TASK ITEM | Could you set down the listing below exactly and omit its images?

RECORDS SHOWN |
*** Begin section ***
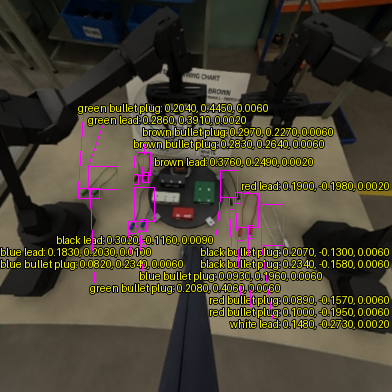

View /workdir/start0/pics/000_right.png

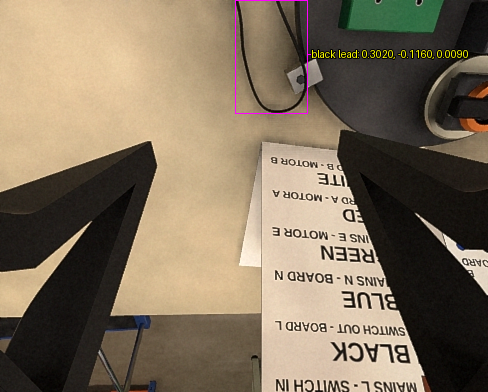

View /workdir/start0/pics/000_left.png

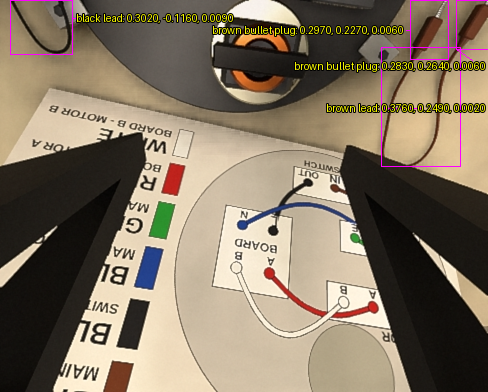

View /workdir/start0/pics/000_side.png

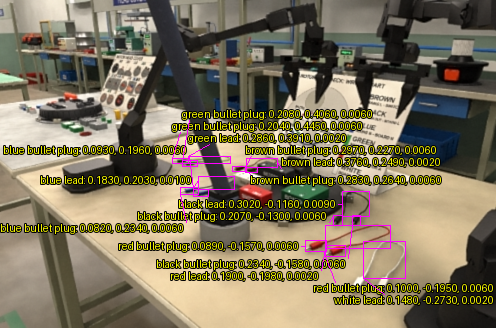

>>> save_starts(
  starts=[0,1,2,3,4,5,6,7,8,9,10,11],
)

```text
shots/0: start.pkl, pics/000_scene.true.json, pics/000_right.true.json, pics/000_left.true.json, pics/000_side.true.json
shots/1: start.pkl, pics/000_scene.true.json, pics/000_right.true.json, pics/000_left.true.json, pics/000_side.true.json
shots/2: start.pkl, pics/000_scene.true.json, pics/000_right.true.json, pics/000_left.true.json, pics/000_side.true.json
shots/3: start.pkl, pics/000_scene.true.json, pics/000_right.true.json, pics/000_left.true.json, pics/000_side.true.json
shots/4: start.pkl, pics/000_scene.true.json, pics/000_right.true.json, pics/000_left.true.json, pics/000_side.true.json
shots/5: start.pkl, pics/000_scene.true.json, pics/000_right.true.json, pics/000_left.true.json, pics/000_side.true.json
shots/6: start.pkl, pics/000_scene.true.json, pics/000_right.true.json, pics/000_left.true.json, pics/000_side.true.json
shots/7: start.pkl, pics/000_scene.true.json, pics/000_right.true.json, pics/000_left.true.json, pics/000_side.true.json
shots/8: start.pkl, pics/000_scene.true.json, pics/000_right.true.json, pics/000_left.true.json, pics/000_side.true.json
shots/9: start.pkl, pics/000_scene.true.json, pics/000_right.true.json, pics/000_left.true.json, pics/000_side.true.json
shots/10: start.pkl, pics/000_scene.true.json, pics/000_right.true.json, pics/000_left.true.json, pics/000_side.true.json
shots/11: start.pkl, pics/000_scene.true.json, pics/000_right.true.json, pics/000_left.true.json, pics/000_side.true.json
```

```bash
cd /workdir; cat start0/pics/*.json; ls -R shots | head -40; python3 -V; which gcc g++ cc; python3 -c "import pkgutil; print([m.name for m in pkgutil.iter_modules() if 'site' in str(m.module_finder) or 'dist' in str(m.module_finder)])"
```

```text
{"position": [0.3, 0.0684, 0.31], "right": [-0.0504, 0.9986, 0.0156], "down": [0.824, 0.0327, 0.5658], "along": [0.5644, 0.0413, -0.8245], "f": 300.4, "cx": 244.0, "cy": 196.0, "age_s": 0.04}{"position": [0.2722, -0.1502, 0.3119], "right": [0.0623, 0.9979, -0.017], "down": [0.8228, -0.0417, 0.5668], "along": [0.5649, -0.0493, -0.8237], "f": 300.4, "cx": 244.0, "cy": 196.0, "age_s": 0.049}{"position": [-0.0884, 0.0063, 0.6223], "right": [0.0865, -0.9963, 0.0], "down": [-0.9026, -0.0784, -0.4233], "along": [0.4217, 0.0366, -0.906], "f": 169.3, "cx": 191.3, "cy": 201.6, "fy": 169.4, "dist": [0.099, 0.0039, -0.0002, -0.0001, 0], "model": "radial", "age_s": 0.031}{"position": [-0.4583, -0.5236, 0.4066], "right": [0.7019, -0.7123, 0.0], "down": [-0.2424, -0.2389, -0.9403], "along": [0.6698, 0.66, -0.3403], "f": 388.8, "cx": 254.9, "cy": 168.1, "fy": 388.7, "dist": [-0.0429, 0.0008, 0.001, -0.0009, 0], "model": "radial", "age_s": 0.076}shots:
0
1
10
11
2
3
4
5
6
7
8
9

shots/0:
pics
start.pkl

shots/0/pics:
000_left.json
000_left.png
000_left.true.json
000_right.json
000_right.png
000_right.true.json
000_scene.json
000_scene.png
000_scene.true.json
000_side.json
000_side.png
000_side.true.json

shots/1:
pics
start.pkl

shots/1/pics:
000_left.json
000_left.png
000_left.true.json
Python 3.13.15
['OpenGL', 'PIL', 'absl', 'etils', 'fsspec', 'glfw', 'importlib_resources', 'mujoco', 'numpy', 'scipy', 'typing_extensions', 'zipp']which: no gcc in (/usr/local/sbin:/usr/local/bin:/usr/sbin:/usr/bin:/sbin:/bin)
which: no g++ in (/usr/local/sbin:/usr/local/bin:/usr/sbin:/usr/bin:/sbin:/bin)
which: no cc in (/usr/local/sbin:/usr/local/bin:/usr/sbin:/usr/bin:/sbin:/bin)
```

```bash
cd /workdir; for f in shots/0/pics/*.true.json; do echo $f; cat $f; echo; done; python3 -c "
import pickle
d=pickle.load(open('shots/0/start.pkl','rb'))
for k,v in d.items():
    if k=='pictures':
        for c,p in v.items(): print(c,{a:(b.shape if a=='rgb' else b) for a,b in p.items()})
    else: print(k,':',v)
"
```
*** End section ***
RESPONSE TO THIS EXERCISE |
View /workdir/start0/pics/000_right.png


View /workdir/start0/pics/000_left.png


View /workdir/start0/pics/000_side.png


>>> save_starts(
  starts=[0,1,2,3,4,5,6,7,8,9,10,11],
)

```text
shots/0: start.pkl, pics/000_scene.true.json, pics/000_right.true.json, pics/000_left.true.json, pics/000_side.true.json
shots/1: start.pkl, pics/000_scene.true.json, pics/000_right.true.json, pics/000_left.true.json, pics/000_side.true.json
shots/2: start.pkl, pics/000_scene.true.json, pics/000_right.true.json, pics/000_left.true.json, pics/000_side.true.json
shots/3: start.pkl, pics/000_scene.true.json, pics/000_right.true.json, pics/000_left.true.json, pics/000_side.true.json
shots/4: start.pkl, pics/000_scene.true.json, pics/000_right.true.json, pics/000_left.true.json, pics/000_side.true.json
shots/5: start.pkl, pics/000_scene.true.json, pics/000_right.true.json, pics/000_left.true.json, pics/000_side.true.json
shots/6: start.pkl, pics/000_scene.true.json, pics/000_right.true.json, pics/000_left.true.json, pics/000_side.true.json
shots/7: start.pkl, pics/000_scene.true.json, pics/000_right.true.json, pics/000_left.true.json, pics/000_side.true.json
shots/8: start.pkl, pics/000_scene.true.json, pics/000_right.true.json, pics/000_left.true.json, pics/000_side.true.json
shots/9: start.pkl, pics/000_scene.true.json, pics/000_right.true.json, pics/000_left.true.json, pics/000_side.true.json
shots/10: start.pkl, pics/000_scene.true.json, pics/000_right.true.json, pics/000_left.true.json, pics/000_side.true.json
shots/11: start.pkl, pics/000_scene.true.json, pics/000_right.true.json, pics/000_left.true.json, pics/000_side.true.json
```

```bash
cd /workdir; cat start0/pics/*.json; ls -R shots | head -40; python3 -V; which gcc g++ cc; python3 -c "import pkgutil; print([m.name for m in pkgutil.iter_modules() if 'site' in str(m.module_finder) or 'dist' in str(m.module_finder)])"
```

```text
{"position": [0.3, 0.0684, 0.31], "right": [-0.0504, 0.9986, 0.0156], "down": [0.824, 0.0327, 0.5658], "along": [0.5644, 0.0413, -0.8245], "f": 300.4, "cx": 244.0, "cy": 196.0, "age_s": 0.04}{"position": [0.2722, -0.1502, 0.3119], "right": [0.0623, 0.9979, -0.017], "down": [0.8228, -0.0417, 0.5668], "along": [0.5649, -0.0493, -0.8237], "f": 300.4, "cx": 244.0, "cy": 196.0, "age_s": 0.049}{"position": [-0.0884, 0.0063, 0.6223], "right": [0.0865, -0.9963, 0.0], "down": [-0.9026, -0.0784, -0.4233], "along": [0.4217, 0.0366, -0.906], "f": 169.3, "cx": 191.3, "cy": 201.6, "fy": 169.4, "dist": [0.099, 0.0039, -0.0002, -0.0001, 0], "model": "radial", "age_s": 0.031}{"position": [-0.4583, -0.5236, 0.4066], "right": [0.7019, -0.7123, 0.0], "down": [-0.2424, -0.2389, -0.9403], "along": [0.6698, 0.66, -0.3403], "f": 388.8, "cx": 254.9, "cy": 168.1, "fy": 388.7, "dist": [-0.0429, 0.0008, 0.001, -0.0009, 0], "model": "radial", "age_s": 0.076}shots:
0
1
10
11
2
3
4
5
6
7
8
9

shots/0:
pics
start.pkl

shots/0/pics:
000_left.json
000_left.png
000_left.true.json
000_right.json
000_right.png
000_right.true.json
000_scene.json
000_scene.png
000_scene.true.json
000_side.json
000_side.png
000_side.true.json

shots/1:
pics
start.pkl

shots/1/pics:
000_left.json
000_left.png
000_left.true.json
Python 3.13.15
['OpenGL', 'PIL', 'absl', 'etils', 'fsspec', 'glfw', 'importlib_resources', 'mujoco', 'numpy', 'scipy', 'typing_extensions', 'zipp']which: no gcc in (/usr/local/sbin:/usr/local/bin:/usr/sbin:/usr/bin:/sbin:/bin)
which: no g++ in (/usr/local/sbin:/usr/local/bin:/usr/sbin:/usr/bin:/sbin:/bin)
which: no cc in (/usr/local/sbin:/usr/local/bin:/usr/sbin:/usr/bin:/sbin:/bin)
```

```bash
cd /workdir; for f in shots/0/pics/*.true.json; do echo $f; cat $f; echo; done; python3 -c "
import pickle
d=pickle.load(open('shots/0/start.pkl','rb'))
for k,v in d.items():
    if k=='pictures':
        for c,p in v.items(): print(c,{a:(b.shape if a=='rgb' else b) for a,b in p.items()})
    else: print(k,':',v)
"
```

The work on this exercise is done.